The Dialogue can also commission the Scientific Panel to provide evidence on how AI-enabled surveillance and content governance affect freedom of expression across different governance contexts, building the evidentiary foundation that subsequent instruments will require. The Special Rapporteur on freedom of expression’s 2021 report on disinformation (A/HRC/47/25) found that state and company responses to disinformation have been ‘problematic, inadequate and detrimental to human rights’ and called for responses grounded in the international human rights framework. That finding remains directly applicable to AI governance and should inform the Panel’s mandate.
7. What existing initiatives, partnerships, or mechanisms should the Dialogue build upon or connect with?
The Global Digital Compact (2024) provides the most recent and authoritative UN-level foundation. Paragraph 30 commits states to ‘robust risk mitigation and redress measures that also protect privacy and freedom of expression.’ Paragraph 31(c) commits cooperation to ‘protect privacy, freedom of expression and access to information while addressing harms.’ Paragraph 23(d) commits states to refrain from ‘imposing restrictions on the free flow of information and ideas that are inconsistent with obligations under international law.’ Taken together, these provisions establish that member states accept freedom of expression as a structural limit on AI governance measures, not merely as a value to be acknowledged.

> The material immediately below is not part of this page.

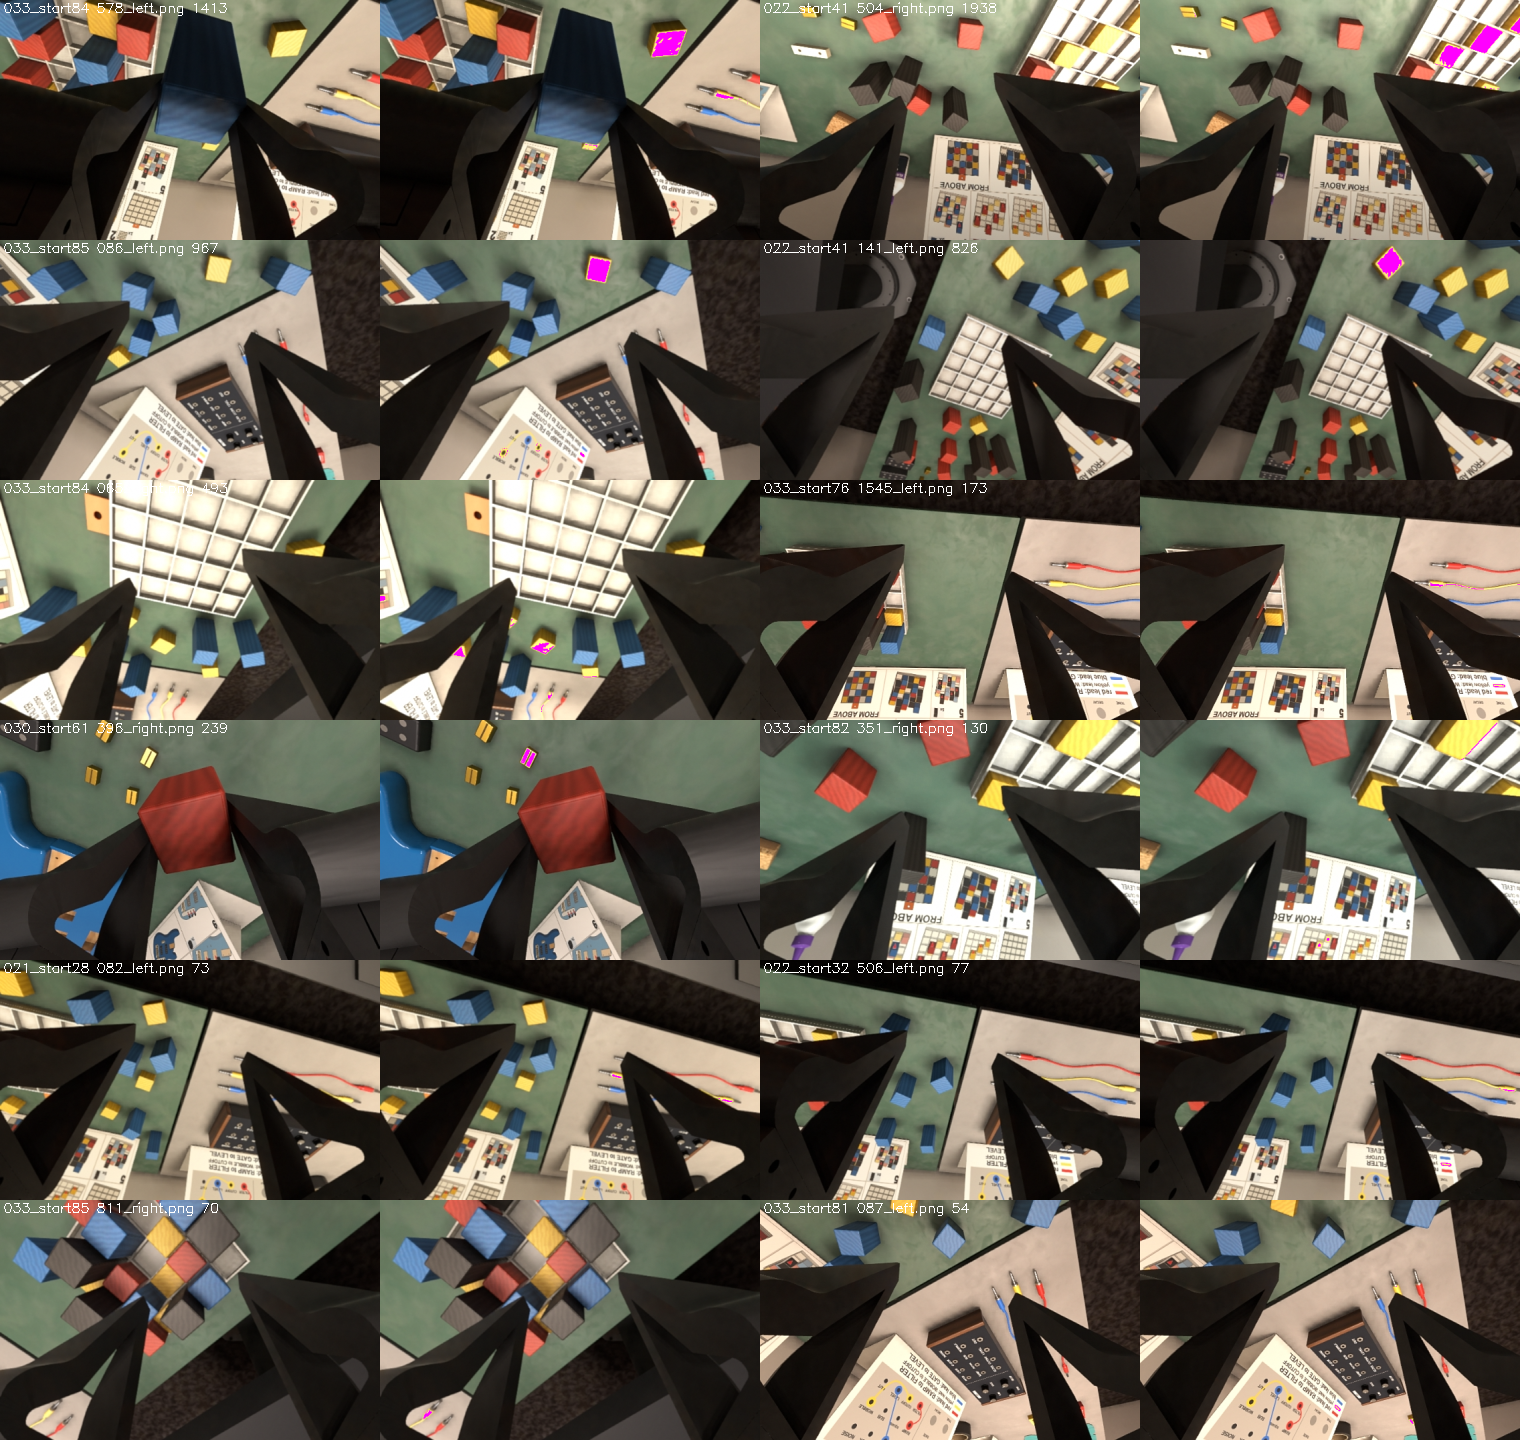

UNGA Resolution A/RES/76/227 (December 2021) on countering disinformation for the promotion and protection of human rights and fundamental freedoms explicitly required that responses to disinformation ‘promote and protect and do not violate individuals’ freedom of expression.’ This resolution predates most AI governance instruments and establishes the applicable UN-system standard. The Dialogue should treat it as part of the normative foundation on which its information integrity discussions are built.
The Special Rapporteur on freedom of expression’s 2021 report on disinformation (A/HRC/47/25), which found that state and company responses have been problematic and detrimental to human rights and called for multidimensional responses grounded in the international human rights framework.
The UNESCO Recommendation on the Ethics of AI (2021) is the most developed member state-endorsed instrument on freedom of expression and AI. It invokes the proportionality test in its human rights sense, prohibits AI systems from being used for social scoring or mass surveillance, and requires states to ensure AI actors respect and promote freedom of expression in automated content moderation.
The 2024 revision of the OECD Recommendation on Artificial Intelligence introduced the formulation that harm mitigation must respect freedom of expression, conditioning information integrity measures on compliance with this right.
Isabelle Anzabi is a research associate at The Future of Free Speech, where she analyzes the intersections between AI policy and freedom of expression.